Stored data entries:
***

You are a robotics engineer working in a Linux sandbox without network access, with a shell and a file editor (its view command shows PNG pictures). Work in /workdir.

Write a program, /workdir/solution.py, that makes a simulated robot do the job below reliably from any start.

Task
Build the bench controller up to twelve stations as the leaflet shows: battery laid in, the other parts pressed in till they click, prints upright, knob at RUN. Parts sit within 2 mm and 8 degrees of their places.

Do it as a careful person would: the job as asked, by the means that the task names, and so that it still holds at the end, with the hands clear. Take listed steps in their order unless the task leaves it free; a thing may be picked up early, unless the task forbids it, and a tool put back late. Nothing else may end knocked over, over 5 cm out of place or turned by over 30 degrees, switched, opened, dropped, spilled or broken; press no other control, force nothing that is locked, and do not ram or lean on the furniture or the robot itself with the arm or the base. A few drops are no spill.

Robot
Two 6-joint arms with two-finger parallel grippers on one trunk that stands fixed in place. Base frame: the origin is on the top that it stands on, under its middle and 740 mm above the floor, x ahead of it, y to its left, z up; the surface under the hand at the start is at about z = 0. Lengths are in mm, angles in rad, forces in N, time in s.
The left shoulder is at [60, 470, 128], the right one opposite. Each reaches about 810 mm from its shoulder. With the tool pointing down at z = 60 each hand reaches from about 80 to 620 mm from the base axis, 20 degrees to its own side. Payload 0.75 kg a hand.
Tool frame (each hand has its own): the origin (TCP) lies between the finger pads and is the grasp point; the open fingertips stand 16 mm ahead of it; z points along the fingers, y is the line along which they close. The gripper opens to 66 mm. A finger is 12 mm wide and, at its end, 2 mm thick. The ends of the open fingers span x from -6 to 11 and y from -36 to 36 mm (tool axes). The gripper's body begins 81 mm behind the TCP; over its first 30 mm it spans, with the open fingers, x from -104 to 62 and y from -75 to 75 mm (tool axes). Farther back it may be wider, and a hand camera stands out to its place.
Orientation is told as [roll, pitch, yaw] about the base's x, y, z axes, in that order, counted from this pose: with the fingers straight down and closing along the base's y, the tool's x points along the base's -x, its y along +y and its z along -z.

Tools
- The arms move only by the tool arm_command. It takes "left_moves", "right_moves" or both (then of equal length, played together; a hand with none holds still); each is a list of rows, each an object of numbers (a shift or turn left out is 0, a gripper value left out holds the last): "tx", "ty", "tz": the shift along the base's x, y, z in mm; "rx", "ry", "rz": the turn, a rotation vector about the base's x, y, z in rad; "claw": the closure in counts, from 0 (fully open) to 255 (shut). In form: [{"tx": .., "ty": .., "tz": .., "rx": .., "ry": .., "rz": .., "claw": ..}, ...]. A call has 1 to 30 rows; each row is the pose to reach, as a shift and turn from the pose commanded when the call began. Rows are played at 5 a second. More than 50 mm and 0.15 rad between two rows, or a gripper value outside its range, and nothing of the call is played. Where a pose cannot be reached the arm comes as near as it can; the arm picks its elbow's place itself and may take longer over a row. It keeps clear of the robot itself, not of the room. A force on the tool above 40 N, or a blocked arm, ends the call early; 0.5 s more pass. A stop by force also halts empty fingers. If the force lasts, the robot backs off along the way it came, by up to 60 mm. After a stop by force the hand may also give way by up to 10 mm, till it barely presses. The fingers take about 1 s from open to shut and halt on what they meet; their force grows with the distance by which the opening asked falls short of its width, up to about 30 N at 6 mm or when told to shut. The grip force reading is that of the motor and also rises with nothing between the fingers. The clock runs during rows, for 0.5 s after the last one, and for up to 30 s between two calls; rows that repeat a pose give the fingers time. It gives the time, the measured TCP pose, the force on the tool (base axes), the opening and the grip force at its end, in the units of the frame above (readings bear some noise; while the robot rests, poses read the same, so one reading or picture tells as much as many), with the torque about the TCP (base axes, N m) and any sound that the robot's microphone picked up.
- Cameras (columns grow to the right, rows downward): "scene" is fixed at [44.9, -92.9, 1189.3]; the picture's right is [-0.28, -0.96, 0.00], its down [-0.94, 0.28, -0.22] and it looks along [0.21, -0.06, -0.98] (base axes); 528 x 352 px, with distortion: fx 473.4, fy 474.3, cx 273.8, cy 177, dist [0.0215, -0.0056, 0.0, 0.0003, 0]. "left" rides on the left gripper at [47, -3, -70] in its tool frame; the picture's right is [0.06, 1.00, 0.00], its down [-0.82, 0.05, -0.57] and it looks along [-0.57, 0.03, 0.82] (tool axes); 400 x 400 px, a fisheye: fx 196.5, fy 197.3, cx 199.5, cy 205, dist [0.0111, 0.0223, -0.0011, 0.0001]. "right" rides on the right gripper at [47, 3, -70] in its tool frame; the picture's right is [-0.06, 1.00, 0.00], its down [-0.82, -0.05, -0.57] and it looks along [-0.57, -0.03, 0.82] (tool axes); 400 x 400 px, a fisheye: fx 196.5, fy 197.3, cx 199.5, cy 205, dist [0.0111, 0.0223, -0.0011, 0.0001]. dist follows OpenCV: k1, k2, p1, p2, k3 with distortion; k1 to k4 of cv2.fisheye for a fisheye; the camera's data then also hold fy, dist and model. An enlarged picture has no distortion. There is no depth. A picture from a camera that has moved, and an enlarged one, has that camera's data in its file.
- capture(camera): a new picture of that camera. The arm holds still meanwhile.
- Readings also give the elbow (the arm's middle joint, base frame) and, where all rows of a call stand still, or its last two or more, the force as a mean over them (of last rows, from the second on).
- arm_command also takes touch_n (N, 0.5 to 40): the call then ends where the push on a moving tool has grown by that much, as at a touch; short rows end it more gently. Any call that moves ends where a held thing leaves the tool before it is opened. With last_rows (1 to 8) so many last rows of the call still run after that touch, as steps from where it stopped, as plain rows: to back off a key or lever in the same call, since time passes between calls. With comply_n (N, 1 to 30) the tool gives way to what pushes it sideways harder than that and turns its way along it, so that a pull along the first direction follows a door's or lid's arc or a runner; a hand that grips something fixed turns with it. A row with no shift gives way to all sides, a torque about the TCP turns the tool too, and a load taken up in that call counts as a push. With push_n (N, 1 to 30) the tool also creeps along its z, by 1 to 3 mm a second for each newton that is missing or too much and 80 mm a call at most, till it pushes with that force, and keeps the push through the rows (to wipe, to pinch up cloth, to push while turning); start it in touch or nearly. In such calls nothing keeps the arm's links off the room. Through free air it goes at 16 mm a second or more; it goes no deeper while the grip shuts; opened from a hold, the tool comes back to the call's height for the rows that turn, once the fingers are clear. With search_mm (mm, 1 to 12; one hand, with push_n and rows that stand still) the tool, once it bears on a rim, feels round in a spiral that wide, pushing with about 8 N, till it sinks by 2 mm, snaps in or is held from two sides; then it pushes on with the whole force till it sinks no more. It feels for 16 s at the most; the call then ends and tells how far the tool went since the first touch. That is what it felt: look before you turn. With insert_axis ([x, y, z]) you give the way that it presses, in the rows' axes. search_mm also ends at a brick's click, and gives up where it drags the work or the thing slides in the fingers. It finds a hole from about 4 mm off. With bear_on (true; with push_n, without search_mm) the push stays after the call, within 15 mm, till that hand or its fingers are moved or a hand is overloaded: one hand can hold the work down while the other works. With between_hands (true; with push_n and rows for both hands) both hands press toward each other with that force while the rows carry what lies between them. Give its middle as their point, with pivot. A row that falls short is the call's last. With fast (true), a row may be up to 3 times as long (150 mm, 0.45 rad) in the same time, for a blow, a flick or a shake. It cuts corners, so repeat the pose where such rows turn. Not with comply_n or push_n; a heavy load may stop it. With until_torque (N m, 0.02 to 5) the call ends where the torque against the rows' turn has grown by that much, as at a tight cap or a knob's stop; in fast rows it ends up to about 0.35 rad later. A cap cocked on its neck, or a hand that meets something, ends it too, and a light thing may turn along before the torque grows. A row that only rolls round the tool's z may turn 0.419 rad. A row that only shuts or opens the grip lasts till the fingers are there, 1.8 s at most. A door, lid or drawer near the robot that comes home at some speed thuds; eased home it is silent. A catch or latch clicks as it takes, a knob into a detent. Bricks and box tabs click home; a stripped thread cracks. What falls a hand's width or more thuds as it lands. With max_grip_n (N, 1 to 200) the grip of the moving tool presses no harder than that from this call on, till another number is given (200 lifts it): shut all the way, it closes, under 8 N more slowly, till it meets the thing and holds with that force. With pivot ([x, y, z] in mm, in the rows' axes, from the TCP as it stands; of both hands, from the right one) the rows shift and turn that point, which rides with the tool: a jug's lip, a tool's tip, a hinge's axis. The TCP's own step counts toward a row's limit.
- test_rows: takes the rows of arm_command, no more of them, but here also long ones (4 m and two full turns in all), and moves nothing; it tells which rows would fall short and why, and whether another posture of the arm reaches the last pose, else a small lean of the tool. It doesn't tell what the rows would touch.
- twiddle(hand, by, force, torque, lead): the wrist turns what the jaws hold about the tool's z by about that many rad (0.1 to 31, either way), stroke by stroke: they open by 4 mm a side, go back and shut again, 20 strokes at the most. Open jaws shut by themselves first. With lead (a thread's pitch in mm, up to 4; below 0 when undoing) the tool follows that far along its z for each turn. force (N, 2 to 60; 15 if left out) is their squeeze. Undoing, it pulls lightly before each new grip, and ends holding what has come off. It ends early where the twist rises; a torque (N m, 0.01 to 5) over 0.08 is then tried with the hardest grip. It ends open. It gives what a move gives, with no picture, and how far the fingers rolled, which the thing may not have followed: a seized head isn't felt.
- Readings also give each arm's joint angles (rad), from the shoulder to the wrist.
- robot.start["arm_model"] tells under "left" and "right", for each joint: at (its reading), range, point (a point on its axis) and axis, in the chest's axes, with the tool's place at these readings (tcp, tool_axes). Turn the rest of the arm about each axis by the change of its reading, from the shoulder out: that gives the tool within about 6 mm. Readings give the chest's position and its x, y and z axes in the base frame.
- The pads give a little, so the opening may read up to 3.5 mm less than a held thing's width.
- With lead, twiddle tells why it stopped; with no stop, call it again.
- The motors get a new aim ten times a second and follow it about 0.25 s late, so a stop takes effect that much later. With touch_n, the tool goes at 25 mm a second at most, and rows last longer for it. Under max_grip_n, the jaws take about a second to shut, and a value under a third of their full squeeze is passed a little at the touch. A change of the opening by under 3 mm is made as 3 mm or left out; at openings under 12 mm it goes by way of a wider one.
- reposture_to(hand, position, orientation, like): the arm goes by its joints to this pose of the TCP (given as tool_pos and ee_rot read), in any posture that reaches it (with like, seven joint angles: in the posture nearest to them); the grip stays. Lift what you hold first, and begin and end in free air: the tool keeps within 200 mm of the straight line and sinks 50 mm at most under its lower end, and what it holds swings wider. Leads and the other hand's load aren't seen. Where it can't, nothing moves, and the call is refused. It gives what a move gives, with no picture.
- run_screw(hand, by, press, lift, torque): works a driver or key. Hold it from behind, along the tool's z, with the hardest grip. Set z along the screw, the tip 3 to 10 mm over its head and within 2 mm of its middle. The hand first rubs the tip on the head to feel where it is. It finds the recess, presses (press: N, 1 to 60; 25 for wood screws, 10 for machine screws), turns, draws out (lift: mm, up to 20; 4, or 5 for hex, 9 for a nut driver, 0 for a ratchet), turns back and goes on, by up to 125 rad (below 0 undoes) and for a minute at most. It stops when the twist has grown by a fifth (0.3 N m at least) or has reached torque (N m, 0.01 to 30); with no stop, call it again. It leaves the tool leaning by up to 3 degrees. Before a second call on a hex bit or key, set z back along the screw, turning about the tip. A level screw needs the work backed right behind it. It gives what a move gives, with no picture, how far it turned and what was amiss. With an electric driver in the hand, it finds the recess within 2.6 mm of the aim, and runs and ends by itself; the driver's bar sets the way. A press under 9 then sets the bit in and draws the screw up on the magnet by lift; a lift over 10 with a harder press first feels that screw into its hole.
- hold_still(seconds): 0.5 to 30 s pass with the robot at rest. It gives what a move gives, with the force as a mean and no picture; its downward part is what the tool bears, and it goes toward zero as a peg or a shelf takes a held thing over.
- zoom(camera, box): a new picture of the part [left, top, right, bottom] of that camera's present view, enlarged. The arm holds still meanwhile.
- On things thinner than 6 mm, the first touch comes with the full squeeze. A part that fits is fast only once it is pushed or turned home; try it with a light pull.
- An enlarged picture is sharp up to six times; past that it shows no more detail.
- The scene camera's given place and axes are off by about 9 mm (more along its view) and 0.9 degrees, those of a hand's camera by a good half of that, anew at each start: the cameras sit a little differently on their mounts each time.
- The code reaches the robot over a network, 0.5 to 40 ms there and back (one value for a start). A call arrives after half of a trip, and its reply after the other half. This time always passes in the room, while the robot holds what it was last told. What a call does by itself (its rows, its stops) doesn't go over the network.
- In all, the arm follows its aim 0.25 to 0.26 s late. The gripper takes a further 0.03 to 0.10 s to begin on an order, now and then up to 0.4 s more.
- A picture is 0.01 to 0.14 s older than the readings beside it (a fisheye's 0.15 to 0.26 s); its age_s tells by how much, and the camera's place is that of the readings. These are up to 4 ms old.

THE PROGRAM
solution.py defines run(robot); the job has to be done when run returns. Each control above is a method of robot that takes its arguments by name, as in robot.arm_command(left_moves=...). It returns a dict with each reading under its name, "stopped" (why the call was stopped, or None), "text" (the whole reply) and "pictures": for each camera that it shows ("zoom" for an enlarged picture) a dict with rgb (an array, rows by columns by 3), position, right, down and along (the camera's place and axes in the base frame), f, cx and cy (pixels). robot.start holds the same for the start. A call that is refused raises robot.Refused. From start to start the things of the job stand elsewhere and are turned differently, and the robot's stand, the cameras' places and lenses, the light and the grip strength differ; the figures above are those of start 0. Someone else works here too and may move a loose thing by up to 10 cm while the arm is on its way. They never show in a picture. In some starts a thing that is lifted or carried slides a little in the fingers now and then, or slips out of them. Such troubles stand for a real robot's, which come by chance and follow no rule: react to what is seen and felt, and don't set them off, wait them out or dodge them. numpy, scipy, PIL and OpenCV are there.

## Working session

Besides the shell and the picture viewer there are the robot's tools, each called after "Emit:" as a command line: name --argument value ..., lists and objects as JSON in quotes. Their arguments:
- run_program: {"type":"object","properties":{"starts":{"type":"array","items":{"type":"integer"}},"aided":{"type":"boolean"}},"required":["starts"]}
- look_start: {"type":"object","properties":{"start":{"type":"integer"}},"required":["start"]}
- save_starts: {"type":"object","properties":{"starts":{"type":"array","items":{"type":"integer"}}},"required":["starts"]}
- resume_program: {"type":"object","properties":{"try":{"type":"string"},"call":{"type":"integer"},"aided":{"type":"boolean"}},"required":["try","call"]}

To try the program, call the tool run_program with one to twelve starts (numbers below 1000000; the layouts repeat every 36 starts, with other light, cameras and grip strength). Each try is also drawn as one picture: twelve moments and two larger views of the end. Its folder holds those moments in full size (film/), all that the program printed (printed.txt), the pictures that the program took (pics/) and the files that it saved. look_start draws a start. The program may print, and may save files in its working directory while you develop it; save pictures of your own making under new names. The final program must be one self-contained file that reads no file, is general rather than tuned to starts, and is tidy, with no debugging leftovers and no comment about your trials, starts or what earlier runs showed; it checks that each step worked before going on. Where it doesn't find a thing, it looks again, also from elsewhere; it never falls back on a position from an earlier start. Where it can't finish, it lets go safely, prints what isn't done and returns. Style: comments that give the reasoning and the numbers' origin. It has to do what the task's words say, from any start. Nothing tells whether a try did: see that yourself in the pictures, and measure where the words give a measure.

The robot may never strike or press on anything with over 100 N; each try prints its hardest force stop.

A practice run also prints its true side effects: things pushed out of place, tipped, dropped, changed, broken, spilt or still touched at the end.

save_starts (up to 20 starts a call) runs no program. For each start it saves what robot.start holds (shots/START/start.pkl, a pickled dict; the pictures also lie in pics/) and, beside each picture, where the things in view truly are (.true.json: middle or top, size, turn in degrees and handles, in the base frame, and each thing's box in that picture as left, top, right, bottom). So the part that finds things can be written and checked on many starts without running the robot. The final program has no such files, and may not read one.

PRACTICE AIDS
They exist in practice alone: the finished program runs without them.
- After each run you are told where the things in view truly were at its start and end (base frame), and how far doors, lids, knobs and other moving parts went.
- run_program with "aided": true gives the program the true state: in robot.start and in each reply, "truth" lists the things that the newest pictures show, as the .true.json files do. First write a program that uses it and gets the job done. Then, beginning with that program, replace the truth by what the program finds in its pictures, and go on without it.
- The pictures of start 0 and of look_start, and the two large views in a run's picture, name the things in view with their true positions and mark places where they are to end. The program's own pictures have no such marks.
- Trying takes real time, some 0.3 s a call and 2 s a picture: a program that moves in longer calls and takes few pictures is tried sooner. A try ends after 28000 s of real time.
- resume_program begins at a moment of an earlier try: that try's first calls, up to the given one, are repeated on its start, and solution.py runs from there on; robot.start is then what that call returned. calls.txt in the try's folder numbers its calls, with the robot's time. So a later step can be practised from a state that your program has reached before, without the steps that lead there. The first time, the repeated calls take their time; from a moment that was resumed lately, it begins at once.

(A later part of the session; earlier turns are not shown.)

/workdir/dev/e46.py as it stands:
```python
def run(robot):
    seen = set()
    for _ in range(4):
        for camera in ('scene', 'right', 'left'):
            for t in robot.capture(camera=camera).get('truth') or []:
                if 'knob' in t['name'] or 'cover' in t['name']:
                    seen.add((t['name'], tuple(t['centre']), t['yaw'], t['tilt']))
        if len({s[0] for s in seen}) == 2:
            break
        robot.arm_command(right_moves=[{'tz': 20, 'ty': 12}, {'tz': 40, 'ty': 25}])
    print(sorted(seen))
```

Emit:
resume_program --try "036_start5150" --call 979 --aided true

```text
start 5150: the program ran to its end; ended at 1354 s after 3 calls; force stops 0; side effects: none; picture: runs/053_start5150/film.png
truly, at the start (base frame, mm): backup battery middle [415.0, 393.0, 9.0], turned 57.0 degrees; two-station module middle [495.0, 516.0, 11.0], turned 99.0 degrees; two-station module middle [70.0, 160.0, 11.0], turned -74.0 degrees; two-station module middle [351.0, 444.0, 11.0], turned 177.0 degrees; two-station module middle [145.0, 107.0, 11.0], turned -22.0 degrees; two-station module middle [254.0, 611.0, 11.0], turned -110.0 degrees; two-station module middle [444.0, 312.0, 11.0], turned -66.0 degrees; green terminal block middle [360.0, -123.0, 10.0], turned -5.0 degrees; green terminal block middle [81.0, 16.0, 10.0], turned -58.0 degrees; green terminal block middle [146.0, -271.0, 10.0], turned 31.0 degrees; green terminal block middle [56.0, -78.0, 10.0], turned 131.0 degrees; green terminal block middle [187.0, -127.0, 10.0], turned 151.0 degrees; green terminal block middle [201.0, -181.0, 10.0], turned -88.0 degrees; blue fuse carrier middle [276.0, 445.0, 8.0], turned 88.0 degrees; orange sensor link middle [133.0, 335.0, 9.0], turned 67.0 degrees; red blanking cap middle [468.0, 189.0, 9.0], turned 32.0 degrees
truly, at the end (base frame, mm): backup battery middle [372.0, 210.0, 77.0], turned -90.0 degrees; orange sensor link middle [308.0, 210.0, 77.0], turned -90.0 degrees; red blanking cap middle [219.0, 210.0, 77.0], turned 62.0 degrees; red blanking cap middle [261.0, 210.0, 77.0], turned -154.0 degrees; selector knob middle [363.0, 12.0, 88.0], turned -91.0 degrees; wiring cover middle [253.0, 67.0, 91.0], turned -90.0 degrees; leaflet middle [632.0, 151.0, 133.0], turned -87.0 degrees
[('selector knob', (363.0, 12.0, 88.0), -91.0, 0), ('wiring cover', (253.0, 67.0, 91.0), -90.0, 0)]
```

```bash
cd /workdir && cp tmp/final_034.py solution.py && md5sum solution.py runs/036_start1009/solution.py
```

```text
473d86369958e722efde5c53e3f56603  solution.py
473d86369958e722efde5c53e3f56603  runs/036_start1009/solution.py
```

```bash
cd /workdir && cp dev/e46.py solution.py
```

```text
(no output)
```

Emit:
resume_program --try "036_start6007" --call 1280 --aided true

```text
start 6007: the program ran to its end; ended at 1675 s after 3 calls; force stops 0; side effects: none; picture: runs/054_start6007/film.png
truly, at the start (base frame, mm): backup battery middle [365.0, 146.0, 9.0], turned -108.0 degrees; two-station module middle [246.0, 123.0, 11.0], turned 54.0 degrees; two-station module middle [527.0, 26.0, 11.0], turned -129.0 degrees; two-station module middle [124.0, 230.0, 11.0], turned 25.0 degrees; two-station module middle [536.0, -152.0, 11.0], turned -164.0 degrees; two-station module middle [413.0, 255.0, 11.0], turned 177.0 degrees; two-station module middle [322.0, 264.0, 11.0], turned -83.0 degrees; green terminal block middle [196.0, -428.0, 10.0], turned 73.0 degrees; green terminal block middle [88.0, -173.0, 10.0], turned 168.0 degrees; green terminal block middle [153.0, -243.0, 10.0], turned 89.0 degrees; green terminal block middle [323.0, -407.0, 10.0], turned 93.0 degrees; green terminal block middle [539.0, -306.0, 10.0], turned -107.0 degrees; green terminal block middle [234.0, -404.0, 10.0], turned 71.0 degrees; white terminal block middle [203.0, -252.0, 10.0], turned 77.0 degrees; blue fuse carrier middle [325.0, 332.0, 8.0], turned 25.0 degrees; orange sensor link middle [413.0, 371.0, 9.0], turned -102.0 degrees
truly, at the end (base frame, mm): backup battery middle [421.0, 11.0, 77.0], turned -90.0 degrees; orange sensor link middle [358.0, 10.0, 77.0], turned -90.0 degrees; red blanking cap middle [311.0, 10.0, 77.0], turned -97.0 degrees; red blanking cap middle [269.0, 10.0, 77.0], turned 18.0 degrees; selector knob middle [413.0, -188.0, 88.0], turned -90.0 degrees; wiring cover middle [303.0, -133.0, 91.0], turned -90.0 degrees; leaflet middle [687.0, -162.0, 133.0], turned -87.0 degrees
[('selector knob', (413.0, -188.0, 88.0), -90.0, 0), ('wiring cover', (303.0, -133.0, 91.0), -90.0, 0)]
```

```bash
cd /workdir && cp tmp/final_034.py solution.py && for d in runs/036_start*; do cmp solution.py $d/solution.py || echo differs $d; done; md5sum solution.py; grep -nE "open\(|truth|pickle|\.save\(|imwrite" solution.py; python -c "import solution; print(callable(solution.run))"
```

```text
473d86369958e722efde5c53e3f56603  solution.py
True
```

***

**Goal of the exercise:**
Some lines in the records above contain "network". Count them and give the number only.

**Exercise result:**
2